Afin de limiter le développement des nécroses dans le bois de ceps infectés, une méthode, basée sur l’’insertion de clous en cuivre au niveau du tronc a été testée dans des vignobles de la région de Galice (Espagne) [286]. Les décolorations autour de la zone d’insertion, observées par les viticulteurs suggèrent une diffusion lente et constante de cuivre dans la plante. Les propriétés antifongiques et bactéricides du cuivre permettraient de limiter la formation d’amadou au niveau des zones d’insertion mais l’efficacité de cette méthode n’a pas encore été validée par la communauté scientifique. En complément, des expérimentations seront nécessaires pour identifier: le nombre de clous requis ; leurs positions optimales sur le cep ; ainsi que les risques potentiels de toxicité pour le plant traité et son environnement.

V.5.5. Endothérapie végétale

Une méthode innovante d’endothérapie, potentiellement curative, est actuellement en cours de développement, et fait partie d’un brevet international pour l’utilisation du sous-salicylate de bismuth et ses dérivés comme agents phytopharmaceutiques [339]. Ce composé, utilisé à la base dans la médecine humaine, est capable d’inhiber de manière significative la croissance de différents agents pathogènes dont N. parvum mais permet également de limiter significativement la formation et l’expansion des nécroses dans des échantillons de bois artificiellement inoculés par N. parvum.

L’endothérapie végétale, autorisée en France depuis 2014, est régulièrement utilisée en culture fruitière dans la lutte contre les agents pathogènes du pommier et de l’avocatier [340,341] mais aussi en zones urbaines [342] car elle présente de nombreux avantages sur le plan environnemental. En effet, par comparaison à une pulvérisation classique, cette technique permet une réduction des doses de traitement et limite la dérive des produits dans le sol, l’air et l’eau, réduisant ainsi l’impact sur les organismes non ciblés [343].

Sur la vigne l’endothérapie consiste à percer un trou verticalement dans le tronc des ceps infectés afin d’atteindre et de traiter directement l’amadou en y injectant des molécules fongicides tel que le salicylate de bismuth [344]. Cette méthode, comparable à un « curetage chimique » permettrait de cibler les zones de prolifération des champignons pathogènes responsables de la formation de nécroses tels que Fm.
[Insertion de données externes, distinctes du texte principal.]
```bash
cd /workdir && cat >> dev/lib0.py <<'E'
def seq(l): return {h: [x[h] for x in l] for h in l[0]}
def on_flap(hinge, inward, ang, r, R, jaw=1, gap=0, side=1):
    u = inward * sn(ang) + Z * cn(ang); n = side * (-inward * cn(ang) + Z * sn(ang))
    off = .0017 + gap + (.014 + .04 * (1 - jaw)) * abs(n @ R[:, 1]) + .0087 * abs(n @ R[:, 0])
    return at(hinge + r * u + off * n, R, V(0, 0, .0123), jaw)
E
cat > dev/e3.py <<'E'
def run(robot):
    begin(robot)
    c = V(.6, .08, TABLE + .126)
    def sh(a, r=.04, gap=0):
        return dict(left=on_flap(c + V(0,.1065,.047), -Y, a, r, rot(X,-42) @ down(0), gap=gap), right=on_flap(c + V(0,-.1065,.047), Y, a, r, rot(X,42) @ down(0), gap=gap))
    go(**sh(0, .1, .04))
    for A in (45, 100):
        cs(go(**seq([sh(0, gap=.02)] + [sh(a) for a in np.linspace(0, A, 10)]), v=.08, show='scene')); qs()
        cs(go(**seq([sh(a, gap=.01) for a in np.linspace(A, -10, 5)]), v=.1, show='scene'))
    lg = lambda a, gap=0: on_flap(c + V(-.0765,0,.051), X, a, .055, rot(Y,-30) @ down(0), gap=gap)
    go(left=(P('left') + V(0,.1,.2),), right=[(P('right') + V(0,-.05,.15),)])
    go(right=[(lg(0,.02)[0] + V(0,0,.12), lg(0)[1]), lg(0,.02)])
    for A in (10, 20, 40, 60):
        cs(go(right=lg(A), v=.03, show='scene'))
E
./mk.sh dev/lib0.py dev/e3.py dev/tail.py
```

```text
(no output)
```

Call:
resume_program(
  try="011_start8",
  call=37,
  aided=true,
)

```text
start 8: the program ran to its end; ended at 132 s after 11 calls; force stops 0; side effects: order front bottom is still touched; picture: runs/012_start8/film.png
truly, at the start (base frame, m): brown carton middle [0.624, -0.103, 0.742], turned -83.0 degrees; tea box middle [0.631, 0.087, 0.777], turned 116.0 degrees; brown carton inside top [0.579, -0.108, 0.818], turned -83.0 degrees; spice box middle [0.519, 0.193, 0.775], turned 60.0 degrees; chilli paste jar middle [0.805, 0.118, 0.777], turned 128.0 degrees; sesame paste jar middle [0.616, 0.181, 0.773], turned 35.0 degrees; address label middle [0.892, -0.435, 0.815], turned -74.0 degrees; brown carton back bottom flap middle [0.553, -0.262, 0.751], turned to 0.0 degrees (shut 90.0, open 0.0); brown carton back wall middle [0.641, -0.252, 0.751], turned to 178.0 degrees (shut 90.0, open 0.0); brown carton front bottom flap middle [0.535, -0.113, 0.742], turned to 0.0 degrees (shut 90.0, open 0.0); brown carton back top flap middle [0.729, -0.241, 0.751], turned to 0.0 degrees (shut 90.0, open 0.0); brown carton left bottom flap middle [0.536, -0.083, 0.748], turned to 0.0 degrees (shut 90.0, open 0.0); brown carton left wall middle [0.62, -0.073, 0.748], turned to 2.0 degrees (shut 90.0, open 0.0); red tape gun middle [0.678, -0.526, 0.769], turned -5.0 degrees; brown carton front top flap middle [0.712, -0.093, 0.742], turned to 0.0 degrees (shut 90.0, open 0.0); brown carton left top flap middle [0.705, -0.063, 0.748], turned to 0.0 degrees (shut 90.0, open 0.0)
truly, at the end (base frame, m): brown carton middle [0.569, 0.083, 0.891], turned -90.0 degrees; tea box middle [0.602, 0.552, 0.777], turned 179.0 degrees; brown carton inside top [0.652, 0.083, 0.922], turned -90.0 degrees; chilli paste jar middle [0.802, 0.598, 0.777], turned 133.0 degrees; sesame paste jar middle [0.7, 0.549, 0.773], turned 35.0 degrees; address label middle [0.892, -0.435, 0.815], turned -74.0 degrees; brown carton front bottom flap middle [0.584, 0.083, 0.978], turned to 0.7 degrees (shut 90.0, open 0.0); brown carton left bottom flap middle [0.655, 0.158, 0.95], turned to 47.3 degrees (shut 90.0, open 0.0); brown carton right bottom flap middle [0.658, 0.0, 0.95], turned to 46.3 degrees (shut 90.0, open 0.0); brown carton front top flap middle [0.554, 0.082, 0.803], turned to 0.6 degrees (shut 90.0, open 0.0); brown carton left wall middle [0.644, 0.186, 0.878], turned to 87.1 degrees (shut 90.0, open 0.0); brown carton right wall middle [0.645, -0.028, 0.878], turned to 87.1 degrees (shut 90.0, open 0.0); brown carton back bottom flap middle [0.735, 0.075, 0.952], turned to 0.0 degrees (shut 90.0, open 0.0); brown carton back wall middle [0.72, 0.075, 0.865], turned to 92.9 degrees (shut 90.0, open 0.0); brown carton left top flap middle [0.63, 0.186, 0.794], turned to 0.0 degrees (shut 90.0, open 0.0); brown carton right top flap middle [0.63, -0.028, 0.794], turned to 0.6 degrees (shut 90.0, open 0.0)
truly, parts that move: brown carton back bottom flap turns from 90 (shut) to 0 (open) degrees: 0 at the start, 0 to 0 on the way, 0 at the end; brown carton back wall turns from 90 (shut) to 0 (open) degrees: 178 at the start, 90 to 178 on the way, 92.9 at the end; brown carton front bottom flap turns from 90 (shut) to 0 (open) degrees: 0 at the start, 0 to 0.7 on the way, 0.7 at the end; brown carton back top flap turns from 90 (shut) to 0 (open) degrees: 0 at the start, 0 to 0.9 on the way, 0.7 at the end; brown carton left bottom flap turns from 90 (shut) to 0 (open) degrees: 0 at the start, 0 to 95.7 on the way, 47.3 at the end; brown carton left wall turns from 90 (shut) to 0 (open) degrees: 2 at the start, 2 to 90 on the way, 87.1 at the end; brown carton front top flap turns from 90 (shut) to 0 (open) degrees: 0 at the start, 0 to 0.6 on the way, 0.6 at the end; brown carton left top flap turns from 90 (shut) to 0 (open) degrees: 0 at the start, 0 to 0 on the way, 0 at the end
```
Des premiers tests en vignobles, réalisés en 2018 ont montré une tendance assez prometteuse puisque les conditions d’expérimentation ont conduit à une réduction de l’expression des symptômes foliaires pouvant aller jusqu’à 50% sur certains cépages et pieds traités en comparaison avec des témoins. Ces tests seront renouvelés et suivis sur le long terme afin de confirmer ces résultats préliminaires [343].